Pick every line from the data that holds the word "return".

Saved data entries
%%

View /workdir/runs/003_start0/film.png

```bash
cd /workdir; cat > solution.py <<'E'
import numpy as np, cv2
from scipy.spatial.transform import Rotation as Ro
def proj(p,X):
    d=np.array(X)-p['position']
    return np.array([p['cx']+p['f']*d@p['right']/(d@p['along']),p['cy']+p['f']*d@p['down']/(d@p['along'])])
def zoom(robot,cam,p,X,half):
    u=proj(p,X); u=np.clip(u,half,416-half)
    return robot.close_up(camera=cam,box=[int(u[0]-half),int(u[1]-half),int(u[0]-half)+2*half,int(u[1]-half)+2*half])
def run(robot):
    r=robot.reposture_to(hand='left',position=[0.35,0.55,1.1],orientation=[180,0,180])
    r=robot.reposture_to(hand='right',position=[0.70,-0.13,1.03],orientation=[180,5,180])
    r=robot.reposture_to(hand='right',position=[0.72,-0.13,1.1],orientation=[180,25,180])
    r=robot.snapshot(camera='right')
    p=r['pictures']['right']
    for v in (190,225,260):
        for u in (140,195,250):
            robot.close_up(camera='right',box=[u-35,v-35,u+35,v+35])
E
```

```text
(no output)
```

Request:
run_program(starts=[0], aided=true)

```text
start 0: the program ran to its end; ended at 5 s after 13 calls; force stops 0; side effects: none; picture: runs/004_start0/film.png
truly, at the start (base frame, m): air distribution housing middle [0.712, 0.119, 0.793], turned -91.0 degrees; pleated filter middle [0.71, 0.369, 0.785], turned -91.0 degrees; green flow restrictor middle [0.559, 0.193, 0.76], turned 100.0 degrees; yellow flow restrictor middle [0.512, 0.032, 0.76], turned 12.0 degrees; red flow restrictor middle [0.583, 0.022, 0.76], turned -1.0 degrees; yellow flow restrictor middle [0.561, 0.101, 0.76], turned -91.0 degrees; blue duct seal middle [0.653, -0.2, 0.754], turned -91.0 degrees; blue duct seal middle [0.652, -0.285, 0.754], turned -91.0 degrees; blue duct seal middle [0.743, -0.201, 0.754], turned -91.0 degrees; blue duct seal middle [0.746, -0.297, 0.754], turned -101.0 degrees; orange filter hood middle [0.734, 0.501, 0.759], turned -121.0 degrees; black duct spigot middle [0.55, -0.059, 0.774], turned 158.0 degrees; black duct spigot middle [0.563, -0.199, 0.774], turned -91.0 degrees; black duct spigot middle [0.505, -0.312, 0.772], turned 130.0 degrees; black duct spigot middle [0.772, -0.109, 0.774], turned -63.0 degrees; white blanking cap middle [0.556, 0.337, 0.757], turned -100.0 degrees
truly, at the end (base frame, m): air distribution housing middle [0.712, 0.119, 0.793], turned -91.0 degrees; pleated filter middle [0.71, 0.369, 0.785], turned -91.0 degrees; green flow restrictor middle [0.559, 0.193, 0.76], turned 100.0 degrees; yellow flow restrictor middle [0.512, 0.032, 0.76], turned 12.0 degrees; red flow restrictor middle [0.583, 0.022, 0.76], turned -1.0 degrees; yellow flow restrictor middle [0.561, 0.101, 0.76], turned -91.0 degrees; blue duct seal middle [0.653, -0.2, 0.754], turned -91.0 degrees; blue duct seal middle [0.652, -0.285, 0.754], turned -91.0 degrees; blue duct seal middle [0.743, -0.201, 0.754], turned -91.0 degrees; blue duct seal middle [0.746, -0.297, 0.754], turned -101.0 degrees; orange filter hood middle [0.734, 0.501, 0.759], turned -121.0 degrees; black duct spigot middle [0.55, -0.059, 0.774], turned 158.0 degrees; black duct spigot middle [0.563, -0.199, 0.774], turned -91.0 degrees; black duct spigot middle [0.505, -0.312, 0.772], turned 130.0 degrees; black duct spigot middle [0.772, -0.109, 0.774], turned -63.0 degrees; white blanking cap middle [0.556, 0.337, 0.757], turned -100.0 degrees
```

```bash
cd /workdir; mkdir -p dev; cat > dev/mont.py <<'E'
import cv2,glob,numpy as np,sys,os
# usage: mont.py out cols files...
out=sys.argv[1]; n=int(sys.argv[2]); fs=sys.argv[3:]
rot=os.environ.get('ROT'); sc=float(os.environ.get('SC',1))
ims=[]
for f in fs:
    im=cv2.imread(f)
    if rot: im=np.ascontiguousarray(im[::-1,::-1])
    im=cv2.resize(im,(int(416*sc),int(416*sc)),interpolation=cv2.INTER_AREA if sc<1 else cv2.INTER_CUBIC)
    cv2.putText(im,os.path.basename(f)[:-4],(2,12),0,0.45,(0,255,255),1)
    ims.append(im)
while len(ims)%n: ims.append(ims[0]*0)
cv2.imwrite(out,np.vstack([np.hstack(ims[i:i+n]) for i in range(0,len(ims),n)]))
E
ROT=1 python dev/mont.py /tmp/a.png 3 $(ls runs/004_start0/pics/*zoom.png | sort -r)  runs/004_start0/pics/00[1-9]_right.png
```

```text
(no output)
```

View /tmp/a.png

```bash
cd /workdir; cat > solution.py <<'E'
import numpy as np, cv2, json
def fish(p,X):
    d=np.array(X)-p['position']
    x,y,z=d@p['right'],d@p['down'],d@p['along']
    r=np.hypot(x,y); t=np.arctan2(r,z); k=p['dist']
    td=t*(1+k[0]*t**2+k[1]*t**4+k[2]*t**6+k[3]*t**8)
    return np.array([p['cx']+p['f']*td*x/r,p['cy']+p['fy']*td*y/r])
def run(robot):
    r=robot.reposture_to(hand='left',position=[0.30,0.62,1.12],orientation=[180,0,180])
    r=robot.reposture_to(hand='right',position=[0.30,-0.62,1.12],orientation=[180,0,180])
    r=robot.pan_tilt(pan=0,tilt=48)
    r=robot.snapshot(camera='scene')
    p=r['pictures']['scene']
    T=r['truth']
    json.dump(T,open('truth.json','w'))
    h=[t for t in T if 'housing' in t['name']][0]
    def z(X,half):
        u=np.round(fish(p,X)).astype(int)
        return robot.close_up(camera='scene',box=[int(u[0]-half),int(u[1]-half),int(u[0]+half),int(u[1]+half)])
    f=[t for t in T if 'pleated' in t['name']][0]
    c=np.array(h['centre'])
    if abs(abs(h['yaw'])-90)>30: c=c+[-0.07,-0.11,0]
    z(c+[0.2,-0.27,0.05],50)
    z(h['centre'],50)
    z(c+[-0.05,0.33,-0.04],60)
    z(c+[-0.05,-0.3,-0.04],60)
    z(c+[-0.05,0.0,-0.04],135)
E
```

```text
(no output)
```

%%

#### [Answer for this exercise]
    return np.array([p['cx']+p['f']*d@p['right']/(d@p['along']),p['cy']+p['f']*d@p['down']/(d@p['along'])])
    return robot.close_up(camera=cam,box=[int(u[0]-half),int(u[1]-half),int(u[0]-half)+2*half,int(u[1]-half)+2*half])
    return np.array([p['cx']+p['f']*td*x/r,p['cy']+p['fy']*td*y/r])
        return robot.close_up(camera='scene',box=[int(u[0]-half),int(u[1]-half),int(u[0]+half),int(u[1]+half)])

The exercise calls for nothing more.